The stock-split stock billionaires absolutely piled into during the second quarter: Nvidia
On the other side of the aisle is the one stock-split stock billionaire money managers absolutely piled into during the June-ended quarter: Nvidia. The manufacturer of graphics processing units (GPUs) had 11 (yes, 11!) prominent billionaires buy shares, including:
- Jeff Yass of Susquehanna International (5,401,204 shares purchased)
- Jim Simons of Renaissance Technologies (1,852,712 shares)
- Israel Englander of Millennium Management (1,023,518 shares)
- David Tepper of Appaloosa Management (870,000 shares)
- Steven Cohen of Point72 Asset Management (662,385 shares)
- Stephen Mandel of Lone Pine Capital (641,649 shares)
- John Overdeck and David Siegel of Two Sigma Investment (629,072 shares)
- Chase Coleman of Tiger Global Management (584,700 shares)
- Dan Loeb of Third Point (500,000 shares)
- Ole Andreas Halvorsen of Viking Global Investors (312,400 shares)
The catalyst behind this aggressive collection of billionaire buys is undeniably artificial intelligence (AI). AI involves using software and systems to handle tasks that would normally be assigned to humans. Based on a report issued earlier this year by PwC, AI is estimated to add $15.7 trillion to the global economy by 2030, with its impact being most-pronounced in China and North America.Â
The reason these 11 billionaires chose Nvidia is simple: Nvidia accounts for the lion’s share AI-driven GPUsfound in high-compute data centers. With businesses not wanting to be left behind as Wall Street’s next big trend takes shape, Nvidia is seeing otherworldly demand for its A100 and H100 AI GPUs.

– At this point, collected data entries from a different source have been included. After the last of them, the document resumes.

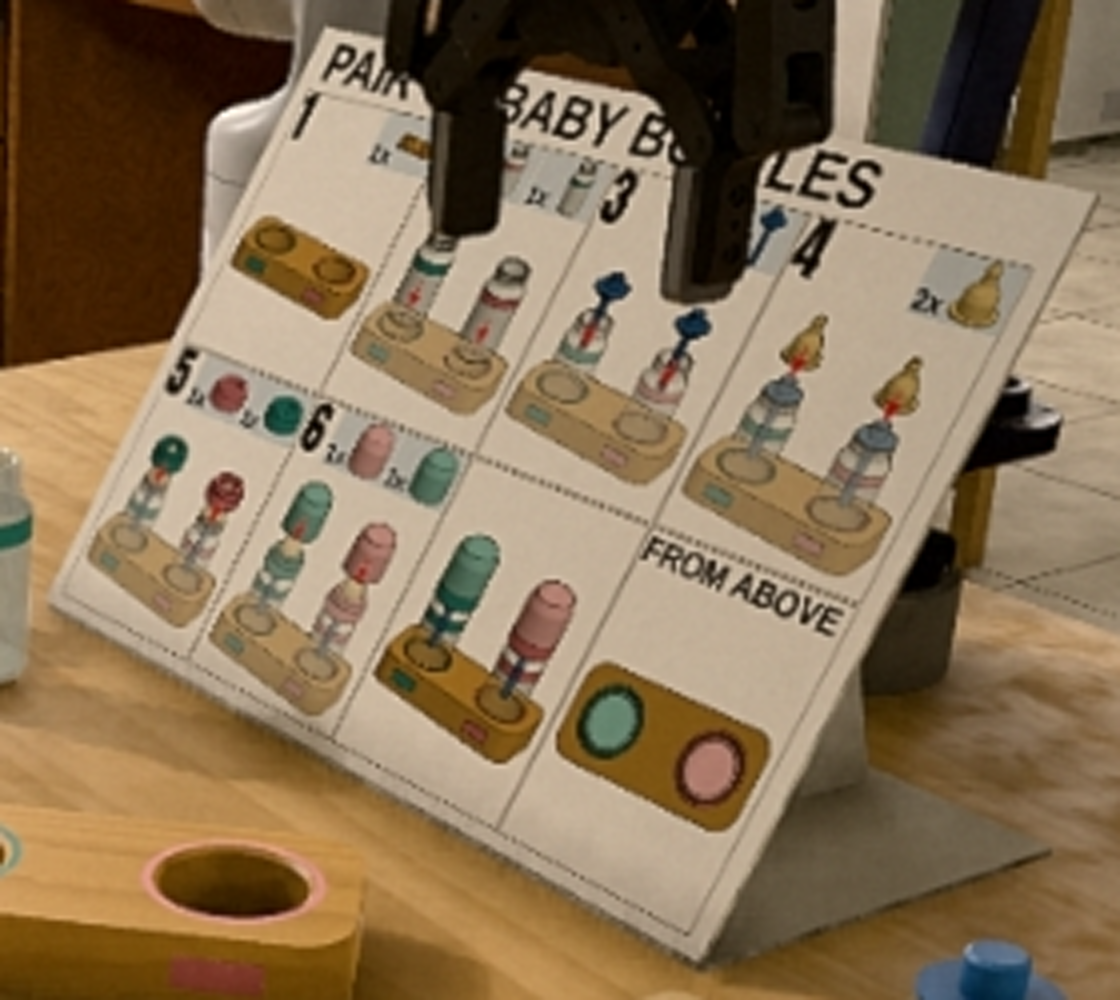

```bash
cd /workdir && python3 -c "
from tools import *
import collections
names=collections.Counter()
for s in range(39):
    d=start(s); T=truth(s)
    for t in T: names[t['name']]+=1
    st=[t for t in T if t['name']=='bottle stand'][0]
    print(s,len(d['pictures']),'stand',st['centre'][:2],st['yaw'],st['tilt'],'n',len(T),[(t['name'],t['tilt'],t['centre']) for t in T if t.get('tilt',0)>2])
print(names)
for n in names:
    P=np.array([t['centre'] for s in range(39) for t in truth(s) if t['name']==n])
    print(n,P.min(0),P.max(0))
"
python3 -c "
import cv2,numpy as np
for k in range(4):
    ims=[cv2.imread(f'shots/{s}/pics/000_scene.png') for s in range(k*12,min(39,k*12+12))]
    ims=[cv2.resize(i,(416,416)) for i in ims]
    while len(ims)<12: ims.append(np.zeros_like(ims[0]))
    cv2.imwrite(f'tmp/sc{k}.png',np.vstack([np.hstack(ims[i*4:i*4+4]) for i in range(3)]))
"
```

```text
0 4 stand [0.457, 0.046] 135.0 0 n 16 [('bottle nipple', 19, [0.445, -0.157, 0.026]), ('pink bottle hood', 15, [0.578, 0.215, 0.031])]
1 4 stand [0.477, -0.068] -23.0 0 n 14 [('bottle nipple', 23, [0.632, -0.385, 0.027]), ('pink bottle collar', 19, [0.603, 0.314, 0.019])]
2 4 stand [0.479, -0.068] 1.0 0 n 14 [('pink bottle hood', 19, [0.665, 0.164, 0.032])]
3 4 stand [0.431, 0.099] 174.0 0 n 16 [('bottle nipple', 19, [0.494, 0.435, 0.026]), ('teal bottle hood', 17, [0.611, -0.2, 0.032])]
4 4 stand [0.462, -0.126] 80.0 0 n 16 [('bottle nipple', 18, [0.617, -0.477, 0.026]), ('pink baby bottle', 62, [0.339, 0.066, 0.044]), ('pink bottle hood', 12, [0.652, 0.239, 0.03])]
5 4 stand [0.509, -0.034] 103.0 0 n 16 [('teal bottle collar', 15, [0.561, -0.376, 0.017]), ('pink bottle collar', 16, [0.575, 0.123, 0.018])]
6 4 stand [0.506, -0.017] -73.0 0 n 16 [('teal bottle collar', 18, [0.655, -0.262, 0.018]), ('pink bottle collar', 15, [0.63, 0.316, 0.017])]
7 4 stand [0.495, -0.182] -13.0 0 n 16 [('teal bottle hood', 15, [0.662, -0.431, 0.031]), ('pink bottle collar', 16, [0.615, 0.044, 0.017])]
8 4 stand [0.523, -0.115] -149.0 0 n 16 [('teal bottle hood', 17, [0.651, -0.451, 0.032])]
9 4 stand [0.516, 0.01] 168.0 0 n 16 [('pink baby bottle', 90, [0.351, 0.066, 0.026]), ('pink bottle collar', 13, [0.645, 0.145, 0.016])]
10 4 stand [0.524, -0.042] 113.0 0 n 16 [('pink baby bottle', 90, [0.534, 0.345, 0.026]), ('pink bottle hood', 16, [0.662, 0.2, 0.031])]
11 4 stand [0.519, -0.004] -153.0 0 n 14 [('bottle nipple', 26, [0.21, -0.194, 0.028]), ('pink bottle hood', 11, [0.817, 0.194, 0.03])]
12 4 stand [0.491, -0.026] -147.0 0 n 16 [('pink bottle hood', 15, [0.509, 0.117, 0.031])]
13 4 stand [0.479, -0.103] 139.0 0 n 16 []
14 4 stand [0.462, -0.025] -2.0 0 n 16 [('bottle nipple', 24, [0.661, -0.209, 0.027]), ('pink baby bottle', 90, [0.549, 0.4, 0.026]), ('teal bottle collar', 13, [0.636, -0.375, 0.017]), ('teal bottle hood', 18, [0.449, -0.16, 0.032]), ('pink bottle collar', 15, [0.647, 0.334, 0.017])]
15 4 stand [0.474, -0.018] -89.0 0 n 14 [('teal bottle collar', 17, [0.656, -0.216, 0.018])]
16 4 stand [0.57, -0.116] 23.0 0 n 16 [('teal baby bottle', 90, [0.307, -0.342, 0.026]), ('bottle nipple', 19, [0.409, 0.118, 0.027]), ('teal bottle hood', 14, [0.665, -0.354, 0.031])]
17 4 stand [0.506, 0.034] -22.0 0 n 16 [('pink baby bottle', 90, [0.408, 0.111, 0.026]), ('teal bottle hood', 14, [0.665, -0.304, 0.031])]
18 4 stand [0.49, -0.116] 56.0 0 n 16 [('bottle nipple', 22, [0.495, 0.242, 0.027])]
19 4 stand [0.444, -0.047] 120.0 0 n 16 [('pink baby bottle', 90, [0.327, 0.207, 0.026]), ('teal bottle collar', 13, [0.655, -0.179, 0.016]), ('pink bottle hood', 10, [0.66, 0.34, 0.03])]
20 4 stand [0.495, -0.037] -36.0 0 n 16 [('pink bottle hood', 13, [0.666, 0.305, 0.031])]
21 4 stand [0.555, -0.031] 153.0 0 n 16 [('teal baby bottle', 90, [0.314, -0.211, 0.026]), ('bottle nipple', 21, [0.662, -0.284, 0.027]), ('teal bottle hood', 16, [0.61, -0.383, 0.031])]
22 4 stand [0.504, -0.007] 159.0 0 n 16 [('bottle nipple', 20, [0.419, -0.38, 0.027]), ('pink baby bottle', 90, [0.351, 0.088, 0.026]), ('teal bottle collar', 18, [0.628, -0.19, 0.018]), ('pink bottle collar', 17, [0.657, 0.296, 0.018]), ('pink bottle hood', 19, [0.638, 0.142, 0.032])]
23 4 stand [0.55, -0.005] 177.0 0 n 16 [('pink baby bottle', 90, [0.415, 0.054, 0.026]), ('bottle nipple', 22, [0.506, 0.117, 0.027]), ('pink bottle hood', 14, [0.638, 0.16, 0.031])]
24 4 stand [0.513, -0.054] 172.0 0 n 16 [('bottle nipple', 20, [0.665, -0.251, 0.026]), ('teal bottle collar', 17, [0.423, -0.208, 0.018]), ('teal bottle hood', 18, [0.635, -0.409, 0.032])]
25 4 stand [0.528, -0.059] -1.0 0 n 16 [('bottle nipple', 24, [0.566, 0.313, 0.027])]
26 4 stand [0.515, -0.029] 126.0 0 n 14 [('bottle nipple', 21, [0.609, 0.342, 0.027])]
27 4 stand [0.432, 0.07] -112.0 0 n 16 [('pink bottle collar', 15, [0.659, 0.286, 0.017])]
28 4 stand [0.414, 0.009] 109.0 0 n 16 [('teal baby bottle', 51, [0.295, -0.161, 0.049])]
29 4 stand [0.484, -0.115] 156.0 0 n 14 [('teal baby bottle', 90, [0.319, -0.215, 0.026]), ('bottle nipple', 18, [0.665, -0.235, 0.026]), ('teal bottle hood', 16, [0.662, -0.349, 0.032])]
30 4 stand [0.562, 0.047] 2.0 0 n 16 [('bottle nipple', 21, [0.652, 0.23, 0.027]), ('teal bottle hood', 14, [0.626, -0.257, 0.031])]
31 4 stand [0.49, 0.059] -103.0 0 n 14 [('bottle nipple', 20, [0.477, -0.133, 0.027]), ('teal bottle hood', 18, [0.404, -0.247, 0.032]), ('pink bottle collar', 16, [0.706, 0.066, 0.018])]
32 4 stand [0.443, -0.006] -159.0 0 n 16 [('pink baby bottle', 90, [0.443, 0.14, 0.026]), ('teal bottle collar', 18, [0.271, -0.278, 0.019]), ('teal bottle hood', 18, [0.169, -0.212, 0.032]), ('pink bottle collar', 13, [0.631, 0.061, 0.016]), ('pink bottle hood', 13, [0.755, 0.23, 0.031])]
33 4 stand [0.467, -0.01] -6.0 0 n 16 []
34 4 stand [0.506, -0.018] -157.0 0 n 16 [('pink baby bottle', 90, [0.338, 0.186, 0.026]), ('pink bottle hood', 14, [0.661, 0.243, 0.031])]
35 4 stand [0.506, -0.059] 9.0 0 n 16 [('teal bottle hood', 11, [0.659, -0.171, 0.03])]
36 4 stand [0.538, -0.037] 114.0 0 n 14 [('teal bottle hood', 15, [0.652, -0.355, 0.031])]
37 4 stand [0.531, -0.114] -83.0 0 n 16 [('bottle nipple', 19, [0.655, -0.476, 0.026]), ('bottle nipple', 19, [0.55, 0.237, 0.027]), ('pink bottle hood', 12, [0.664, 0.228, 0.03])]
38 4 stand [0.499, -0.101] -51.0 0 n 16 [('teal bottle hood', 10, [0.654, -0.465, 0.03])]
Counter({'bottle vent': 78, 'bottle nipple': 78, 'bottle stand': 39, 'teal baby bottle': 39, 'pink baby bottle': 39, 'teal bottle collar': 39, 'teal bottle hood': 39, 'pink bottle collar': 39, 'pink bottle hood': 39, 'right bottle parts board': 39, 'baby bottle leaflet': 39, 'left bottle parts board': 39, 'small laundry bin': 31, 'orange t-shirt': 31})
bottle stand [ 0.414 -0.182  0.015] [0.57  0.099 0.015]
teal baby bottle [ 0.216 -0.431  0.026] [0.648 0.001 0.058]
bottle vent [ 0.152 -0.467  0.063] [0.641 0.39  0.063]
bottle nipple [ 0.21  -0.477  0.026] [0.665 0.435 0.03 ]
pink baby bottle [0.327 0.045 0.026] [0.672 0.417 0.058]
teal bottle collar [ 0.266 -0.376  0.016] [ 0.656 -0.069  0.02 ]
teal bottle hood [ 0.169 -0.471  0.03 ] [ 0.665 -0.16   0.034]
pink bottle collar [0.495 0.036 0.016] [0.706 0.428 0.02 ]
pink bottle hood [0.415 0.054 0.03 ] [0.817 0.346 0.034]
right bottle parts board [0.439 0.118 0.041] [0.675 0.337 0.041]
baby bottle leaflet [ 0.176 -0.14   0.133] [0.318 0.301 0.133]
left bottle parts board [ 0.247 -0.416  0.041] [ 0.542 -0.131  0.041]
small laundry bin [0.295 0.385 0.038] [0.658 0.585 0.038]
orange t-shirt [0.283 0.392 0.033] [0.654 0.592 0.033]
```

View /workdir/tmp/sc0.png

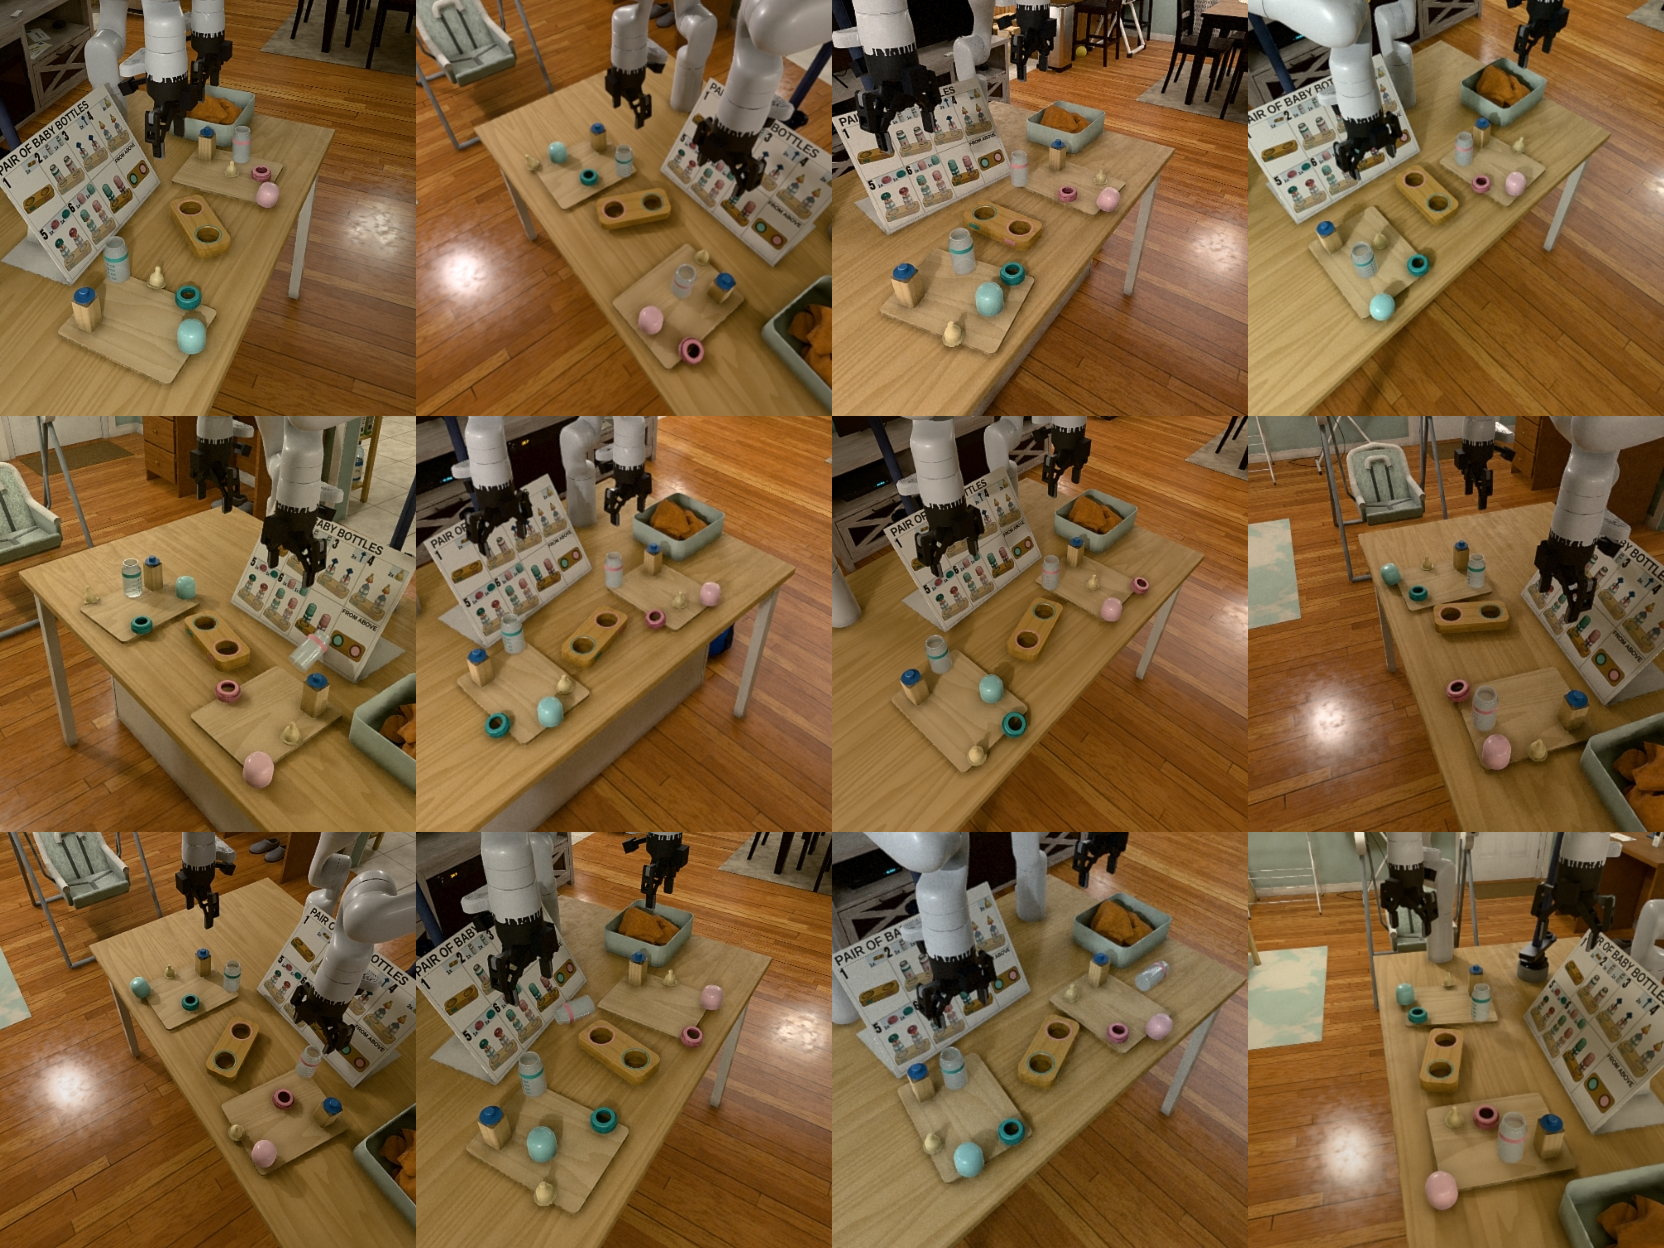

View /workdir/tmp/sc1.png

But not everything is perfect for this Wall Street darling. For instance, U.S. officials are considering additional curbs on what AI-driven GPU’s Nvidia can export to China. The world’s No. 2 economy generates a sizable amount of annual revenue for Nvidia.
The other potential issue for Nvidia is its valuation. Although the ramp-up in its growth rate from AI has been jaw-dropping, so is the company’s multiple relative to its cash flow — 226 times trailing-12-month cash flow. An argument can be made that Nvidia has never been pricier, which may limit its upside moving forward.